Measuring the true cost of power production

13 April 2018

The social and environmental impacts of electricity provision affect individuals, economies and countries in ways that are not captured in market prices, but yet are too important to be neglected, according to a report issued today by the OECD Nuclear Energy Agency (NEA). Despite their importance, full accounting for these costs remains difficult, it says.

Belchtow coal mine and power plant (Image: Greenpeace Polska - Bogusz Bilewski)

The report - The Full Costs of Electricity Provision - is a collaborative effort by the NEA Division of Nuclear Technology Development and Economics, under the oversight of the Working Party of Nuclear Energy Economics.

"Market prices and production costs are important measures of the economics of electricity. However, over at least the past two decades, there has been a growing recognition that these values do not represent the whole story," the report says.

The document analyses plant-level production costs, grid-level system costs, climate change impacts, air pollution, the costs of major accidents, land-use change and natural resource depletion, and the security of energy and electricity supply. It also gives an overview assessment of security of energy supply indicators and considers employment generated in the electricity sector as well as the impact of energy innovation on economic performance and growth.

How to internalise?

 

"Once the different subsets of full costs receive the appropriate attention they deserve, well-understood instruments for internalisation can be applied," it says.

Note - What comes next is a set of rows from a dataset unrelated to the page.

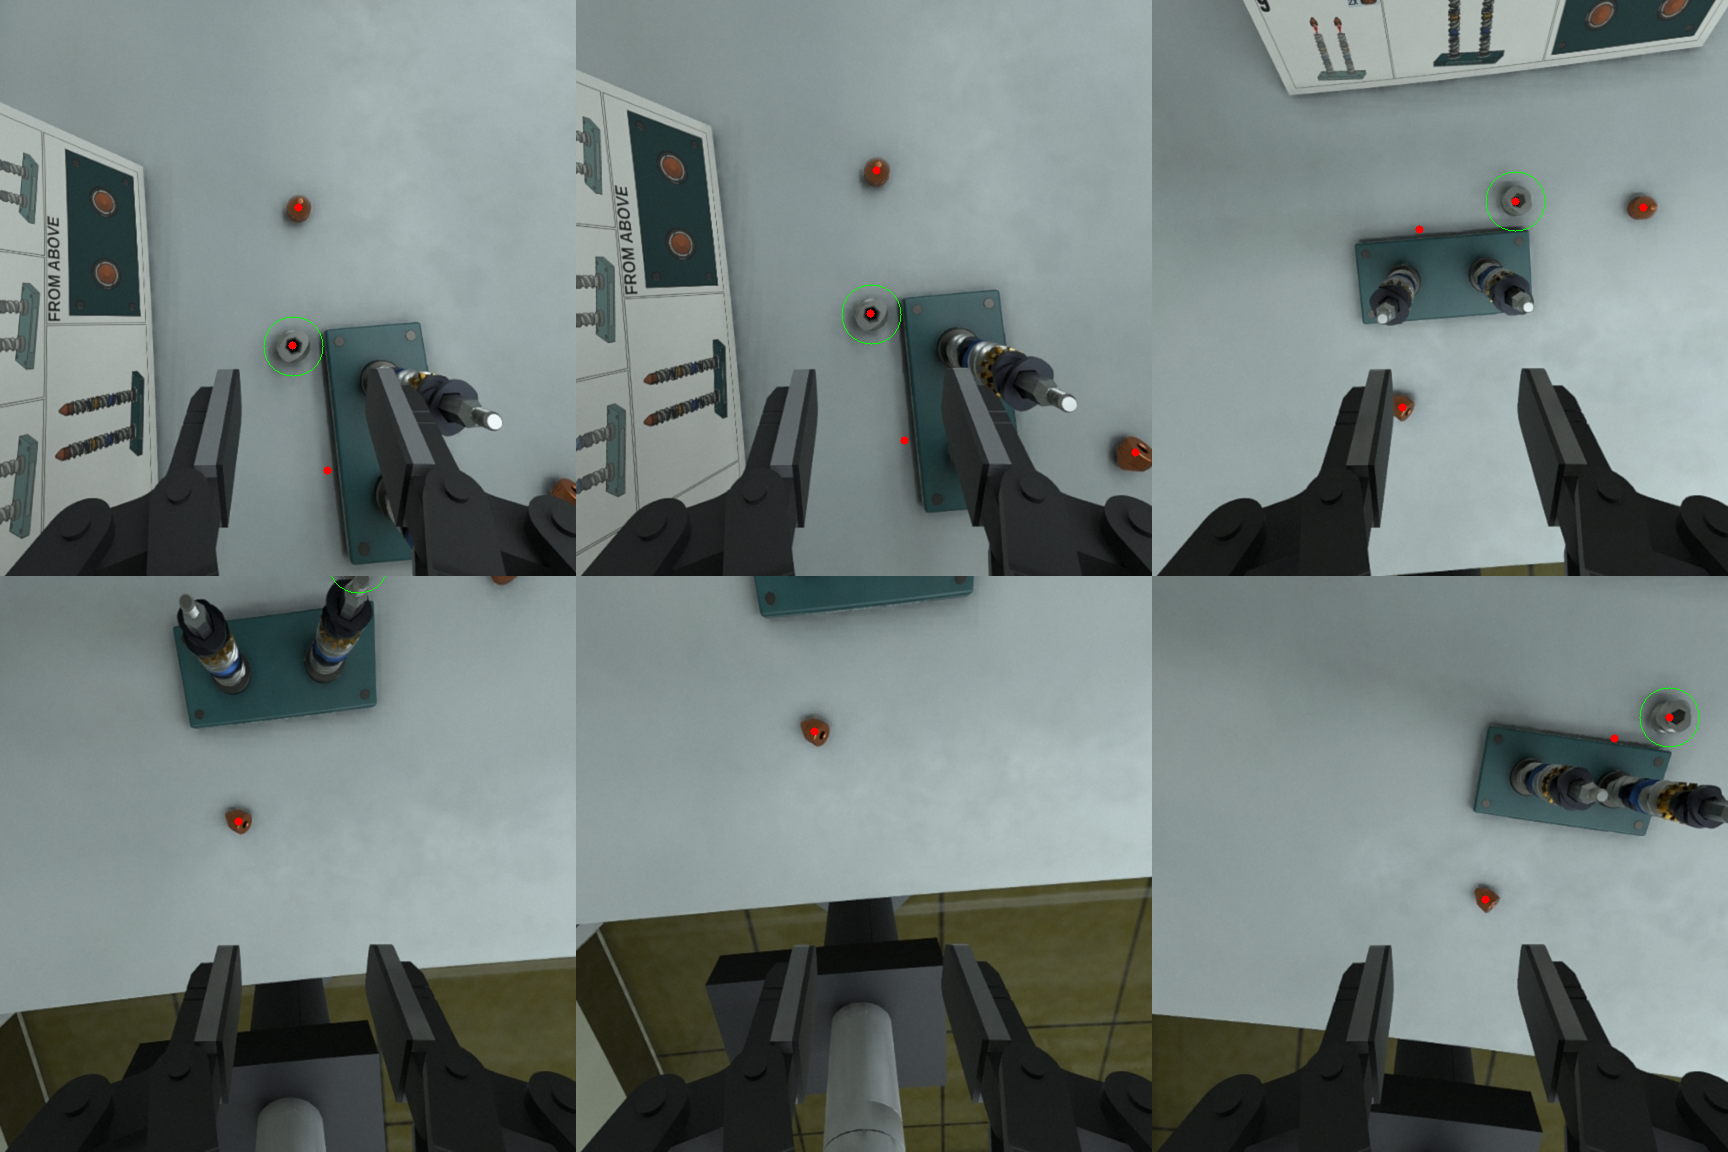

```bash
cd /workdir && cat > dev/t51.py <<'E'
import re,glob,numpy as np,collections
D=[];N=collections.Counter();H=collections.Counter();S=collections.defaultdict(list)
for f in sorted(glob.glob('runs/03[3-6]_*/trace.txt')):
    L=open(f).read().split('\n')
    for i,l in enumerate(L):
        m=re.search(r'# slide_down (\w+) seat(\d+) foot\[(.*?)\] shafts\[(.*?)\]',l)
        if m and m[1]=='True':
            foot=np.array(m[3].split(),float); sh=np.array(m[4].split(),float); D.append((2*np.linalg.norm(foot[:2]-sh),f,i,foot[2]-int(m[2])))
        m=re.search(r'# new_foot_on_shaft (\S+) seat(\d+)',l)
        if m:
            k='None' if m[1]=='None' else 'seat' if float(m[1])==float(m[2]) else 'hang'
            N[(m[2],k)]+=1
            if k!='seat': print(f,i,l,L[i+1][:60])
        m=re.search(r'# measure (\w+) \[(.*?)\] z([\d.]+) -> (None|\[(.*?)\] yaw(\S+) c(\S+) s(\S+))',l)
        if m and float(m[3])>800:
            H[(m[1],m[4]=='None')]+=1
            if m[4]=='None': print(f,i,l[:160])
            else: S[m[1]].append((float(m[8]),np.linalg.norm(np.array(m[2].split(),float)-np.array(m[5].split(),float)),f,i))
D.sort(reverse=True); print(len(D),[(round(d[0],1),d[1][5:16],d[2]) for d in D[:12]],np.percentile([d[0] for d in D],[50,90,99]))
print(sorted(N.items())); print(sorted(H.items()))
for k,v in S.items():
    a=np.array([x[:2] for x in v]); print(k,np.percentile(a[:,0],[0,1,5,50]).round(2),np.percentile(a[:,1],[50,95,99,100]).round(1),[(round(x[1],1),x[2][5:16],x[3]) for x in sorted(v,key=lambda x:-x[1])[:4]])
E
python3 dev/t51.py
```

Chapter 1 presents the applied economics behind practical policy decisions, which continue to fall into three broad categories. These are price- and market-based measures; norms, standards and regulations; and information-based measures.

On the first category, the report says that in many circumstances "the simple application of a Pigouvian tax to any externality that can be identified is neither practicable nor desirable". Nevertheless, taxes, prices, subsidies, the allocation of property rights and the reduction of transaction costs are "key measures in the policy makers’ arsenal" to reflect the full costs of electricity provision, it adds.

Such instruments should be used in a "qualitative and predictable manner to steer electricity provision into the desired direction over the long term", the report says.

The second category are the "default measures of policy making", the report says, and have already been widely adopted. "They have the added advantage of leaving the pollution rent to the polluter. However, in the area of air pollution and greenhouse gas emissions in particular, a review and eventual tightening of emission standards seem warranted," it adds.

The third category is "at the heart of modern internalisation". Support for research and innovation belongs here, it says, as does taking part in the policy-making and rule-setting processes.

"When discussing full costs, one must underline the role, importance and responsibility of governments in this area. The gap between full costs and private, market-based costs is related to the inability of private actors to take into account all relevant information about welfare effects, as feedback mechanisms between private parties and appropriate incentive structures are lacking," the report says.

"Transaction costs is the catch-all term that economists have coined to refer to barriers to arrangements that, in principle, would be mutually advantageous since the gains of winners would be larger than the costs of losers. These transaction costs are not an unavoidable factor of economic life but can be dramatically reduced over time through both information and incentives," it adds.

The report is a "small pebble in what one would hope to see becoming over time a large and expressive mosaic", the report concludes.

"Disseminating and synthesising knowledge on some of the most salient features of the full costs of electricity provision is part of the process of arriving, through the progressive internalisation of social costs, at better policies and more sustainable electricity mixes," it says.